I frequently work with population studies, where, let's say, age and sex are collected for $N=1,000,000$ individuals in California. I might ask a simple question: what is the average age in this population?

How can I frame this simple question in terms of measure theoretic probability? I would like to define a probability space and then take the expectation of a random variable to get the answer. Then, the simple sample average of age would be an estimate of the expectation of this random variable.

It seems I need to define a "random experiment" which perhaps is drawing a random person from the population I am studying. Since, for my purposes, a random person is simply a tuple of (Age, Sex), then it seems my sample space $\Omega$ should be all tuples of the form $(x,y)$, where $x \in \mathbb R^+$ and $y \in \{\text{M}, \text{F}\}$. As for the $\sigma$-algebra, I can let $E$ be the product sigma algebra of the Borel sigma algebra on $\mathbb R^+$ and $2^{\{M,F\}}$. This approach encounters difficulty though in choosing the probability measure. I would have liked to use the counting measure normalized by $N$. That is, for example, if $A = (65.3243,\text{M}) \in E$,

$$\mathbb P ( A ) = \frac{\text{number of sampled males aged 65.3243 } }{N}.$$

But since I defined age as a real number ( as opposed to a discrete number of ages), this is actually probability 0, which makes no sense.

Another construction might be to model the actual collected data as the sample space. That is, $\Omega$ consists of $N$ elements, one corresponding to each of the data points. Then the $\sigma$-algebra would be $2^\Omega$ and the probability would be that same counting measure defined above.

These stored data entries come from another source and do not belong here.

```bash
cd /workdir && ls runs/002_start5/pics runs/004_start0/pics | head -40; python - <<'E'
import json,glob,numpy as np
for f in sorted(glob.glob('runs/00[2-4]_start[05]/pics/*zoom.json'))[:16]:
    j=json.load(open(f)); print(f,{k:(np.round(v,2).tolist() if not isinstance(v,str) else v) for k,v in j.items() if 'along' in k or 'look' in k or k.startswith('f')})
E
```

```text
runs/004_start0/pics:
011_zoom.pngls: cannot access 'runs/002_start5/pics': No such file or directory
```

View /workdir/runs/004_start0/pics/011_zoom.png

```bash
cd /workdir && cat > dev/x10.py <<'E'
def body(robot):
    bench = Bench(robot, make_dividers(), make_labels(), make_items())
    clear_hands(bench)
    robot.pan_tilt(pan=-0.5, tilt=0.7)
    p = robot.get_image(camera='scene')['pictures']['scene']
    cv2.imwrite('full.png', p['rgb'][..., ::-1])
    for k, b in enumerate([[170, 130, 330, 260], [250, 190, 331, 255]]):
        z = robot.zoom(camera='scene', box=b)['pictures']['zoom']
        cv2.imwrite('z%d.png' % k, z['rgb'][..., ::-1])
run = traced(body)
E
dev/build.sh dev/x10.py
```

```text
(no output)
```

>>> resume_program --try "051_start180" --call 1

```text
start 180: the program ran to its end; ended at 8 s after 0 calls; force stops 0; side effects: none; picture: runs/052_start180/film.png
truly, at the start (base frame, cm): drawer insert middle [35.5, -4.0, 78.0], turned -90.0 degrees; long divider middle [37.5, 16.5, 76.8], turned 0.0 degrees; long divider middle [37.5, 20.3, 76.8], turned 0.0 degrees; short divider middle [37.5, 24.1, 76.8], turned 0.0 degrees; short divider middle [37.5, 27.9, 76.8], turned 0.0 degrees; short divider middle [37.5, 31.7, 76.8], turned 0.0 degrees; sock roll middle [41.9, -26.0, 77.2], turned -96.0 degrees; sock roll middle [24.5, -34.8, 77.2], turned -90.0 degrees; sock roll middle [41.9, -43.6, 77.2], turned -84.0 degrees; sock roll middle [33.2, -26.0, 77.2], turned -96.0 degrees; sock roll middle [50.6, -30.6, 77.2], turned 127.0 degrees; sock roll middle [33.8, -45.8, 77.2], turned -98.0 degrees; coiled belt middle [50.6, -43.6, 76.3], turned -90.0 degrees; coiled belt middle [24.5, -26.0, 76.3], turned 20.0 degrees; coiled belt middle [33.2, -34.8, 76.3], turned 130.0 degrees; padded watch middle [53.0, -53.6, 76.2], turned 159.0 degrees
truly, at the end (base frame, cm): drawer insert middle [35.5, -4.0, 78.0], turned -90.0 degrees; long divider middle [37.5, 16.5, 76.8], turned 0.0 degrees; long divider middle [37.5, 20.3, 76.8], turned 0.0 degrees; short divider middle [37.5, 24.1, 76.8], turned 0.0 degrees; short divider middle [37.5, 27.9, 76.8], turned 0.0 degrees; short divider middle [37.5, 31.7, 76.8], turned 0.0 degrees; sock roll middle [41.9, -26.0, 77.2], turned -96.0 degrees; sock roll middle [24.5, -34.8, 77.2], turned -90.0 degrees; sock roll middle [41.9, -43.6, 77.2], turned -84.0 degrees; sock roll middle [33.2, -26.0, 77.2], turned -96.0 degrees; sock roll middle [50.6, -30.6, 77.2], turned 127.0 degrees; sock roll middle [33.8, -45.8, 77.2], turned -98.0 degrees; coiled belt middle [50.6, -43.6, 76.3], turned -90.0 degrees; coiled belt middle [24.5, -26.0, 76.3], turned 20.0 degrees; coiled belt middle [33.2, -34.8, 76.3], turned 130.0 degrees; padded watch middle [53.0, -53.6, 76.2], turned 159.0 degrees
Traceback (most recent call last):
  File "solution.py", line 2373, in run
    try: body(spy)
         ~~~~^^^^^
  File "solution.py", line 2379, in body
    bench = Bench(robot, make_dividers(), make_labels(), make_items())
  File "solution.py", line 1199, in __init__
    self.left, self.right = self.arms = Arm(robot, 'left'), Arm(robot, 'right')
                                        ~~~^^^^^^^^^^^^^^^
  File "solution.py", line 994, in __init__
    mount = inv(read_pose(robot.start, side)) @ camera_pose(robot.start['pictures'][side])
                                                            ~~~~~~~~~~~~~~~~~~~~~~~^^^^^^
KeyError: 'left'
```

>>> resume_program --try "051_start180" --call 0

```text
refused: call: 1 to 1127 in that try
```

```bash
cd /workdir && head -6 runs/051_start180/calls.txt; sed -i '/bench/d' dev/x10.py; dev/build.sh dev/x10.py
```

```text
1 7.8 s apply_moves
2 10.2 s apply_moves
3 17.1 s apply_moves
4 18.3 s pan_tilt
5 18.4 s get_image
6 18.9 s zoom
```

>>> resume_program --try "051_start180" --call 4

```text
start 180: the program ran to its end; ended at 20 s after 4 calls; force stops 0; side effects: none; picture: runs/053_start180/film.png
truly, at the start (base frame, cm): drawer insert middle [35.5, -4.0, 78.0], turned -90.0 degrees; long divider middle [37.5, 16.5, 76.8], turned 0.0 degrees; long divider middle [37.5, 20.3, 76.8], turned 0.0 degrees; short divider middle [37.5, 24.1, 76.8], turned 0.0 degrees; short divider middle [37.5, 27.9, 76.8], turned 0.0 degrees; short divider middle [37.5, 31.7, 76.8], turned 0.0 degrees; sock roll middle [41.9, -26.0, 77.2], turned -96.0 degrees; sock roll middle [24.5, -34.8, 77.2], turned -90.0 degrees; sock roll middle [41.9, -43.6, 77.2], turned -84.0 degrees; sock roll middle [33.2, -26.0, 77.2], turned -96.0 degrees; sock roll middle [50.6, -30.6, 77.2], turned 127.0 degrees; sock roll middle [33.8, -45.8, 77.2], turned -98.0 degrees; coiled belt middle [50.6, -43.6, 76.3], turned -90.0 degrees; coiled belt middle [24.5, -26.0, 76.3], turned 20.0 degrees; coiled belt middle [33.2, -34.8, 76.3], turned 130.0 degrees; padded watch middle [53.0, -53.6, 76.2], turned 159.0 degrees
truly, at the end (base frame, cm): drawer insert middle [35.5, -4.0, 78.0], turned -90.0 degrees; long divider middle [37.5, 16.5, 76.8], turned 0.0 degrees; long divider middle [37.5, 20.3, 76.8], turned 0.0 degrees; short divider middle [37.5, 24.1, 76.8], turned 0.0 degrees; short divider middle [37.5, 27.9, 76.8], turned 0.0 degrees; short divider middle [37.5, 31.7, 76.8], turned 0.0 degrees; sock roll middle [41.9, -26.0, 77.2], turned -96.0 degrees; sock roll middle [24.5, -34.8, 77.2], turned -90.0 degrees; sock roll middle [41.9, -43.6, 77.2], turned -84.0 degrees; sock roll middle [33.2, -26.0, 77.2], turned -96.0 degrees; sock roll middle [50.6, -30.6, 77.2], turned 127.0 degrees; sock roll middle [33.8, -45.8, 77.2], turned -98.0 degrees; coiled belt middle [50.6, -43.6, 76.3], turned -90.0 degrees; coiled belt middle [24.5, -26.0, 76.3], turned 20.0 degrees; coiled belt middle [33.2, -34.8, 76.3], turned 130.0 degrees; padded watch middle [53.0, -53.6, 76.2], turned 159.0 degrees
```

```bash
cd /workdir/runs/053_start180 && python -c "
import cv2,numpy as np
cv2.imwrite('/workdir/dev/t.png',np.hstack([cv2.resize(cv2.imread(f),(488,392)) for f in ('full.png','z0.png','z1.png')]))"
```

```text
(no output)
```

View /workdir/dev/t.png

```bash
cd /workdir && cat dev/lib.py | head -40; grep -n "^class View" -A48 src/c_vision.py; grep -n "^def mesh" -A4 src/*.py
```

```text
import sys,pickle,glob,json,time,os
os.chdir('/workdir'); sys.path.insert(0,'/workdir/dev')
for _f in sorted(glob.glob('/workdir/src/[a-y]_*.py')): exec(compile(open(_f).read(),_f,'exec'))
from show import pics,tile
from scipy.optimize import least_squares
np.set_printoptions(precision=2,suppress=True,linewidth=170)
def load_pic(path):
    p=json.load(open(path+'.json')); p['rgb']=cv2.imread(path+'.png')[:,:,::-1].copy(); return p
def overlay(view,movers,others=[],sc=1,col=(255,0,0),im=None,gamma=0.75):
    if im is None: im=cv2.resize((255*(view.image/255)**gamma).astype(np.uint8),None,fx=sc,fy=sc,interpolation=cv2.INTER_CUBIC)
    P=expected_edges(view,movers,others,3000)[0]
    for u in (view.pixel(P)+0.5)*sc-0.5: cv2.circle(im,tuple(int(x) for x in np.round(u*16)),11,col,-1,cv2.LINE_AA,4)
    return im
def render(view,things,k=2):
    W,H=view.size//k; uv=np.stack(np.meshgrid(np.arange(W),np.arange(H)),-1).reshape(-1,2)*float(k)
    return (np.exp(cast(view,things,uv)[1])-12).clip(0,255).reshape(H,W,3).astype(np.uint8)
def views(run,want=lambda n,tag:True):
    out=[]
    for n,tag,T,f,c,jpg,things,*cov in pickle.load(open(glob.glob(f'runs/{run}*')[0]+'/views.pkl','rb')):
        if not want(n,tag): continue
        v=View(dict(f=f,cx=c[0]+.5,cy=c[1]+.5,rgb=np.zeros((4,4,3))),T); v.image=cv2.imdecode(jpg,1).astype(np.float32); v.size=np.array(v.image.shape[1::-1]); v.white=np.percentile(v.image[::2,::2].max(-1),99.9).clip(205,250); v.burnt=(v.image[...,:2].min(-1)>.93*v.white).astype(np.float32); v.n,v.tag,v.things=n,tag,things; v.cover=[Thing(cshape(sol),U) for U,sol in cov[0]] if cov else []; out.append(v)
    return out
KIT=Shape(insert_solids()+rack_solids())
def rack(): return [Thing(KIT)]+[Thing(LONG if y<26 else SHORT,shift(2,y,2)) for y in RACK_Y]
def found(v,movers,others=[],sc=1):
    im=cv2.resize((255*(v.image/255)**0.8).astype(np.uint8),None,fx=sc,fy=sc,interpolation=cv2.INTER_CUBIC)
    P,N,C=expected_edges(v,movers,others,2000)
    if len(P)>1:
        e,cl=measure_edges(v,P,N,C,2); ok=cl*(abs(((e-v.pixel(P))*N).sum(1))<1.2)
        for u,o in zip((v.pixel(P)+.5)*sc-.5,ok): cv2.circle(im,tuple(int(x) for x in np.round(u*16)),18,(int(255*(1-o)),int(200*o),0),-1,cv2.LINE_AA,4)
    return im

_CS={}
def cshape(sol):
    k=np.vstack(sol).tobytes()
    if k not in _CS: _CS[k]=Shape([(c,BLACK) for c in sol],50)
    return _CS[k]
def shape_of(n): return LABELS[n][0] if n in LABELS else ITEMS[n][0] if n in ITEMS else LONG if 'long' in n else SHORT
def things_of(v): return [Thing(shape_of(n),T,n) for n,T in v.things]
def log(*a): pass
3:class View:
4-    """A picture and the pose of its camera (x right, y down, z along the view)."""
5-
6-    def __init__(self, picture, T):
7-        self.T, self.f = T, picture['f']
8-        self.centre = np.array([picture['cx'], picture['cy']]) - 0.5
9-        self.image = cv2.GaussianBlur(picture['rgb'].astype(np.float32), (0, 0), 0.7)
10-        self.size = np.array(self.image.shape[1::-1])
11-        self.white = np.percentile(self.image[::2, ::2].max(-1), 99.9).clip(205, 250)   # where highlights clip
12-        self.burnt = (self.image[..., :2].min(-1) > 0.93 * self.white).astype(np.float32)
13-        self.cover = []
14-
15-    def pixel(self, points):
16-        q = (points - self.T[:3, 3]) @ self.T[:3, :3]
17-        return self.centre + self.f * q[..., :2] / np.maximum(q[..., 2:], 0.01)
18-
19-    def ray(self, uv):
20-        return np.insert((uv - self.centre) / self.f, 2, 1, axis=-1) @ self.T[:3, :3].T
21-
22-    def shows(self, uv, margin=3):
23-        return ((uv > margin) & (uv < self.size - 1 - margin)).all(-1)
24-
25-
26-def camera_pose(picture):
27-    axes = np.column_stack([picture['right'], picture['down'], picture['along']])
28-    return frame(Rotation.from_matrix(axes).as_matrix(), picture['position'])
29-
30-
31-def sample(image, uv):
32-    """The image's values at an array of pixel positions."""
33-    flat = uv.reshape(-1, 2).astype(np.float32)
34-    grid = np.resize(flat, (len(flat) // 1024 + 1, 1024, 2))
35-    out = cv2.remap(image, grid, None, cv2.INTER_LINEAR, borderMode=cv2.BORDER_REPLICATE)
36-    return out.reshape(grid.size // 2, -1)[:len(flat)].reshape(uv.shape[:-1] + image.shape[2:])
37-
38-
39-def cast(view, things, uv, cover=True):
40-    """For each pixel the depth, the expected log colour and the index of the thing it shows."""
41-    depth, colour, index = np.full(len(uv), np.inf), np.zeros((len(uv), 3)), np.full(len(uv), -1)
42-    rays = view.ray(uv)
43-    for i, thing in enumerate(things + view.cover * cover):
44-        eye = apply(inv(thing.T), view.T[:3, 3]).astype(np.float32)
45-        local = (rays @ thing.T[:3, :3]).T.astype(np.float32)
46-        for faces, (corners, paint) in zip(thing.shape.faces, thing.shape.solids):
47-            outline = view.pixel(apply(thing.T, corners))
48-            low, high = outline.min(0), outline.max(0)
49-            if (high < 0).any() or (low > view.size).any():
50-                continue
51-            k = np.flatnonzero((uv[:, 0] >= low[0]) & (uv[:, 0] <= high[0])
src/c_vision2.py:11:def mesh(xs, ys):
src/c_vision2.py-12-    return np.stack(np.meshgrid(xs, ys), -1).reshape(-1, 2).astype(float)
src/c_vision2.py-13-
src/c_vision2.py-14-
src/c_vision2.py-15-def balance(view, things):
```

In my head, the measure theoretic view of probability seems to fall apart whenever I start sampling things. How can I connect that theoretical view with the simple epidemiological questions I ask on a daily basis?

Edit: Having read this highly relevant link, I see another option. I could define a probability space $(\Omega, E, \mathbb P$), where $\Omega$ models the people in California (i.e. for each person in California there is an element in $\Omega$). $E$ is then then $2^\Omega$, and $\mathbb P$ is the counting measure normalized by $N$.

In order to model a random $N$ sized sample of this population, I should define a new probability space $(\Omega^N, E^N, \mathbb P^N)$, where $\Omega^N$ and $E^N$ are the Cartesian products of $\Omega$ and $E$ respectively. But then, I am still not sure how to define the probability measure.

  • $\begingroup$ I believe your question is answered at stats.stackexchange.com/questions/224442/…. Please take a look and if you think not, please explain how your question differs from the ones addressed there. $\endgroup$
    – whuber
    Commented Jun 6, 2018 at 21:09
  • 1
    $\begingroup$ @whuber your link was very close to what I needed--thank you so much for pointing it out. I think I just need a concrete example, like the one I mention in this post. I edited the original post to clarify where I am stuck when applying your framework to this specific example. $\endgroup$ Commented Jun 6, 2018 at 21:58

1 Answer 1


The average age of the population is not a random variable, or at least not an interesting one, even if you make it to be one.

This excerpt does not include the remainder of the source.